Massage Therapists, Diversity Czars Laid Off From Google As Silicon Valley Takes Away Employee Perks

 Google dismissed dozens of employees working in the firm’s diversity and content moderation departments, as well as a number of massage therapists, in a round of company-wide layoffs.

Google CEO Sundar Pichai informed the company last week that some 12,000 positions would be eliminated due to macroeconomic turmoil, impacting roughly 6% of the company’s workforce. Executives dismissed 31 massage therapists, 21 members of the Trust and Safety department, and two diversity czars, according to disclosures with the California Worker Adjustment and Retraining Notification system obtained by The Daily Wire.

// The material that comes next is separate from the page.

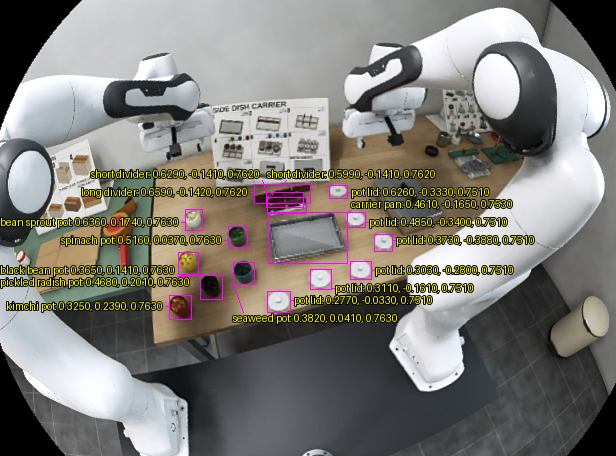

One employee with the title of “Diversity Manager” and another with the title of “Diversity Specialist” were listed in the disclosures. The latter position earned an average of $84,000 per year in base pay, $11,000 per year in bonuses, and $19,000 per year in stock benefits for expected annual compensation ranging between $90,000 and $148,000, according to an estimate from Glassdoor.

Individuals working in the Trust and Safety department are charged with “deciding what content is allowed on our platforms” while “preserving people’s right to express themselves freely at the colossal scale we operate,” according to a blog post shared on Google’s website. Employees with “Manager,” “Analyst,” and “Specialist” titles were dismissed from the business unit, according to the disclosures. Investigative journalists who were provided internal communications at Twitter recently found that employees in the Trust and Safety department coordinated with the FBI and intelligence agencies to censor political content.

Beyond the aforementioned positions, hundreds of employees bearing titles as divergent as “Product Analyst,” “Verification Engineer,” “Compliance Specialist,” and “Solutions Consultant” were impacted by the layoffs, according to the disclosures with the state of California, which requires companies to inform affected employees in the state 60 days before a mass layoff.

The dismissal of the employees classified as “Massage Therapists” comes as prominent companies in Silicon Valley face mockery for excessive employee perks that critics say distract unmotivated employees from their primary responsibilities. One former Google employee who posted footage of herself enjoying the company’s free meals and lavishly themed rooms later shared another tear-filled video showing herself after learning that she had been dismissed.

Twitter, which recently reduced headcount by as much as two-thirds amid Elon Musk’s efforts to make the company “much more engineering-driven,” auctioned a variety of kitchen equipment and furniture such as espresso machines, rotisserie ovens, commercial blenders, refrigerators, griddles, fryers, braising pans, and pizza ovens. Musk warned employees that they should expect “extremely hardcore” hours should they desire to stay at the company.

The headcount reduction at Twitter has contributed to investors requesting further dismissals at other prominent companies. The Children’s Investment Fund Management CEO Christopher Hohn called for Alphabet to slash headcount by another 25,000 workers, referencing excessive median salaries of $300,000 and rapid growth in payrolls, noting that Alphabet has “more than doubled” payrolls in only five years. “Cost discipline is now required as revenue growth is slowing,” he wrote in a letter to Pichai. “In a new era of slower revenue growth, aggressive cost management is essential.”

Altimeter Capital Management CEO Brad Gerstner likewise pressed Meta CEO Mark Zuckerberg to reform the company’s hiring practices and focus on core competencies, noting that headcount had tripled in the span of four years.

“It is a poorly kept secret in Silicon Valley that companies ranging from Google to Meta to Twitter to Uber could achieve similar levels of revenue with far fewer people,” he asserted. “I would take it a step further and argue that these incredible companies would run even better and more efficiently without the layers and lethargy that comes with this extreme rate of employee expansion.”